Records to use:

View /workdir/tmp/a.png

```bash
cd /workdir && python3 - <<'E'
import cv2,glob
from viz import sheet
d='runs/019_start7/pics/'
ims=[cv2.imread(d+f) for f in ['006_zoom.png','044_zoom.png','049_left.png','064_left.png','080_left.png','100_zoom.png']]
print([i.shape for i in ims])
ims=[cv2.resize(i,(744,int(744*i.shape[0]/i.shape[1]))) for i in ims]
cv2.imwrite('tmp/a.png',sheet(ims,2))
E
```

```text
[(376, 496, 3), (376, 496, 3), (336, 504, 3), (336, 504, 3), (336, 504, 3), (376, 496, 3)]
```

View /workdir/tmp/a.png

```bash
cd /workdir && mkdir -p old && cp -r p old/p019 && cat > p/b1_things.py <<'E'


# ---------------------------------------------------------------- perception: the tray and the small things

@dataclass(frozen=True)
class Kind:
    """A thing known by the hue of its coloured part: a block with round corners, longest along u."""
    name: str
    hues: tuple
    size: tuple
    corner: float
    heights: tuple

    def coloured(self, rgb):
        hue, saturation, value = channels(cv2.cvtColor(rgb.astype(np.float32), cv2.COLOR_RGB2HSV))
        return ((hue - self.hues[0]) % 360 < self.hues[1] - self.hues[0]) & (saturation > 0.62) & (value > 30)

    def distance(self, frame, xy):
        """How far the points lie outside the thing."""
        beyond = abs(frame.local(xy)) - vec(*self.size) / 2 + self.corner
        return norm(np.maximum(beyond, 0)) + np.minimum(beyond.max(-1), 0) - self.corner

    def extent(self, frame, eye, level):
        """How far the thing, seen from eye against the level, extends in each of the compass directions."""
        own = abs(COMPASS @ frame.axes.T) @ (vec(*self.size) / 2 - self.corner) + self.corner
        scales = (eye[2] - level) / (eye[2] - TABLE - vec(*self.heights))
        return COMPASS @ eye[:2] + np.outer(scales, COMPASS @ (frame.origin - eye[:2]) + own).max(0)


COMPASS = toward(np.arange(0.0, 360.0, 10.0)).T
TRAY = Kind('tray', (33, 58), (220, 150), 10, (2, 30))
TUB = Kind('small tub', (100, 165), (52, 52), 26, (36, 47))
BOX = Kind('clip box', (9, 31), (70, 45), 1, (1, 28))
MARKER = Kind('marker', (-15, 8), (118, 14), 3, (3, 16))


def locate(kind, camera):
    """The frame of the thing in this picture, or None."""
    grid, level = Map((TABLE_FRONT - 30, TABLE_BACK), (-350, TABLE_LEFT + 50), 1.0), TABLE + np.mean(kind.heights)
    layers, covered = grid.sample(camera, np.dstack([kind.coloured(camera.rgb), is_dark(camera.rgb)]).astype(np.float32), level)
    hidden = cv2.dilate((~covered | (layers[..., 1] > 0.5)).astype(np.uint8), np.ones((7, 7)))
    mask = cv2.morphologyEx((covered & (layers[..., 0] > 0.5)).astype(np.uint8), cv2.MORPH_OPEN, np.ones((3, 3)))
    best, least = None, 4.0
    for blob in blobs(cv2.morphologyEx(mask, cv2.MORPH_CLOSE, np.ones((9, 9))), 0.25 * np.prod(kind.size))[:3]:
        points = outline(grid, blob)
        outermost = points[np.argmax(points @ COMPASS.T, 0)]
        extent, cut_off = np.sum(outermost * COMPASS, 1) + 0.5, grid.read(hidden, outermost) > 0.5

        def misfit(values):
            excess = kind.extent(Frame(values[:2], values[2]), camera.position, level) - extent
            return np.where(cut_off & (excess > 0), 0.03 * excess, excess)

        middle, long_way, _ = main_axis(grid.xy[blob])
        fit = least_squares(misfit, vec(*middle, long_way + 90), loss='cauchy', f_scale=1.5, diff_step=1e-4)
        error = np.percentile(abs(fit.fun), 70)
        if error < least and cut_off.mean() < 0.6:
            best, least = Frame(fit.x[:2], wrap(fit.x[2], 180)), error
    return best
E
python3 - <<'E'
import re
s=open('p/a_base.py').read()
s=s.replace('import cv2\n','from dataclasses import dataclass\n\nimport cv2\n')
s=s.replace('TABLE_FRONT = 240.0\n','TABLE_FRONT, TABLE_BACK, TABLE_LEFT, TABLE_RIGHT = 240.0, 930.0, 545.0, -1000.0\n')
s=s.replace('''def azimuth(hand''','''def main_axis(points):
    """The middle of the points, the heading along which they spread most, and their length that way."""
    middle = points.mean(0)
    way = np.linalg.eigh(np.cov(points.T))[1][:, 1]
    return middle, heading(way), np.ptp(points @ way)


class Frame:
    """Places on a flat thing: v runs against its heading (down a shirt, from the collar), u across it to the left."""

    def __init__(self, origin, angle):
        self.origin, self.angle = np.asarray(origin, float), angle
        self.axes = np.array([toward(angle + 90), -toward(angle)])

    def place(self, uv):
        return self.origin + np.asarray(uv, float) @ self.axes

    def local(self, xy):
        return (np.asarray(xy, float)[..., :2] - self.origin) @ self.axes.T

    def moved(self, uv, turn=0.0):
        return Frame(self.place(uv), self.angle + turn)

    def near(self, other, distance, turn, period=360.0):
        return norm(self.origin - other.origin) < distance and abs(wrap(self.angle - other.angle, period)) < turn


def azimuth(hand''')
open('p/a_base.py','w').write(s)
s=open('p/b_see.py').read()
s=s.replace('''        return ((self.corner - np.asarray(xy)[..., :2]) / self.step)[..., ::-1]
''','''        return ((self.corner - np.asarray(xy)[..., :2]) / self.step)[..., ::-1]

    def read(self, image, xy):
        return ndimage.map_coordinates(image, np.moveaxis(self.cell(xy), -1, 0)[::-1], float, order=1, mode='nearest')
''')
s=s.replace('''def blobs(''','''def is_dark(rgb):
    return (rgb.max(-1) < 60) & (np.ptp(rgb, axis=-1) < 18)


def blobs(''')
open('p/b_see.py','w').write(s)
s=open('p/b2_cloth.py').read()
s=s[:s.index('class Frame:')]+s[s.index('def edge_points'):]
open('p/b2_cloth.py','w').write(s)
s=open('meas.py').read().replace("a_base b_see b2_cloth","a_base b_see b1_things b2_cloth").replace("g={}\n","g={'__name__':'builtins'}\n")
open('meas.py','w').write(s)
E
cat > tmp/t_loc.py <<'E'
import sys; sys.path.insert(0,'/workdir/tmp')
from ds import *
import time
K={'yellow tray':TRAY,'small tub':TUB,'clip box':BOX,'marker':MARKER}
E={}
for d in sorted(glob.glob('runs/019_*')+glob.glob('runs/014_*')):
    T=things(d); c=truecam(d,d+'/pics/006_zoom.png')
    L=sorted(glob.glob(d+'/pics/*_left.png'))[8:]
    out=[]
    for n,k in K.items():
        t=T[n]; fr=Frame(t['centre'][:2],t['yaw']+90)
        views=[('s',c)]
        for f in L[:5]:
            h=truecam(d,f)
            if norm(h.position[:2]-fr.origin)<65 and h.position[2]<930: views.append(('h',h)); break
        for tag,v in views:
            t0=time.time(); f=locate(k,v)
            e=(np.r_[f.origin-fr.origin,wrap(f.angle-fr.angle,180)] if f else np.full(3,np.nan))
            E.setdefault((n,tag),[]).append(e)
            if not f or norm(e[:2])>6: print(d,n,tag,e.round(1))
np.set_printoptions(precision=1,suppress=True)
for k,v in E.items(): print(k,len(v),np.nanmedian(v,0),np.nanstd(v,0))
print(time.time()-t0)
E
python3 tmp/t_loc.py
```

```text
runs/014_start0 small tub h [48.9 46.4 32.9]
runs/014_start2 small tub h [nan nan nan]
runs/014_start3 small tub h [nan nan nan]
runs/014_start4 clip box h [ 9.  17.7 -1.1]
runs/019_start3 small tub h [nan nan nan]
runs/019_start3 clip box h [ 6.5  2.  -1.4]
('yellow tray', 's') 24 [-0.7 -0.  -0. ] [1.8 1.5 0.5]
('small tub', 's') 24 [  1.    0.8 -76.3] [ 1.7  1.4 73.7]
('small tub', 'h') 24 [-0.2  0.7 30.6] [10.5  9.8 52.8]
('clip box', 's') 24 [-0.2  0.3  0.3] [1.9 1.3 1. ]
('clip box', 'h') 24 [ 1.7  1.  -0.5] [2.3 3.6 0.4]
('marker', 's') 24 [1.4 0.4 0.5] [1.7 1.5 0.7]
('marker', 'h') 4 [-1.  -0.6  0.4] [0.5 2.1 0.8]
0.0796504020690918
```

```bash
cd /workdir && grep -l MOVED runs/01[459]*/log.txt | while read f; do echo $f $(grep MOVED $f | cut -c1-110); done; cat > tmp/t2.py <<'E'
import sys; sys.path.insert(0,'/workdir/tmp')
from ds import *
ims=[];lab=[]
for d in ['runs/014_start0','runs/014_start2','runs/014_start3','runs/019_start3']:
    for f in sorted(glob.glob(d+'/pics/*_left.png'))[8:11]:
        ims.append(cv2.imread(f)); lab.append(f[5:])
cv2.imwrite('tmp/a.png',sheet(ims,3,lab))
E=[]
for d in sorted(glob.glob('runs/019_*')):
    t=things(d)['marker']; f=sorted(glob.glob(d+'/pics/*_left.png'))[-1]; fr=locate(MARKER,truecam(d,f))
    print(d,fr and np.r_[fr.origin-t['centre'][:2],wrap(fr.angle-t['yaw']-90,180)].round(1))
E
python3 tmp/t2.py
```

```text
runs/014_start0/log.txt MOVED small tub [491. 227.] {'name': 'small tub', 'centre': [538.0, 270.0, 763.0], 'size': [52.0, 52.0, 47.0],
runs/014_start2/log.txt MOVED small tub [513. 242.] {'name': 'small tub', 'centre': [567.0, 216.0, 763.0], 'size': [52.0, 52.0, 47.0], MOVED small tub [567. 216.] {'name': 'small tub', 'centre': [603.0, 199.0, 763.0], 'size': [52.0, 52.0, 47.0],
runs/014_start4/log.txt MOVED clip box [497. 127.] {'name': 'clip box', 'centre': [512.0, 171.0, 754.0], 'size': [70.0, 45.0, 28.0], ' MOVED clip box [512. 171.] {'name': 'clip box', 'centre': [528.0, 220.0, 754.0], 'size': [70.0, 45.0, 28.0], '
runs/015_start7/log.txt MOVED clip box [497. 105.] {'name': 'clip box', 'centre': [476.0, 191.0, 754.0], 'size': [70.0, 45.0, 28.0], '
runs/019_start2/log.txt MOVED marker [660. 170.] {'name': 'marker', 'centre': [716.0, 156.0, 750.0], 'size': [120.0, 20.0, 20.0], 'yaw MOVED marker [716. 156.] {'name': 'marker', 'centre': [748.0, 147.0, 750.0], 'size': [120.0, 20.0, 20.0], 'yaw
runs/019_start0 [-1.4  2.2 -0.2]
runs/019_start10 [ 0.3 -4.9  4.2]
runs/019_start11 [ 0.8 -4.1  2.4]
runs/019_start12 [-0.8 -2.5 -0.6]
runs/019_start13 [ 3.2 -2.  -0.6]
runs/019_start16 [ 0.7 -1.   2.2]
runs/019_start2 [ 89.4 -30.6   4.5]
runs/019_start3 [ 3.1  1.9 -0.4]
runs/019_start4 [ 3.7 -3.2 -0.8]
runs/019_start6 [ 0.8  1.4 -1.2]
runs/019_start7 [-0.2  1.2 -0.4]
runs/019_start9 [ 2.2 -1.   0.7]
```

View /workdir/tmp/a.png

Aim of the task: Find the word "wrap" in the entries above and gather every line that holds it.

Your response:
            best, least = Frame(fit.x[:2], wrap(fit.x[2], 180)), error
        return norm(self.origin - other.origin) < distance and abs(wrap(self.angle - other.angle, period)) < turn
            e=(np.r_[f.origin-fr.origin,wrap(f.angle-fr.angle,180)] if f else np.full(3,np.nan))
    print(d,fr and np.r_[fr.origin-t['centre'][:2],wrap(fr.angle-t['yaw']-90,180)].round(1))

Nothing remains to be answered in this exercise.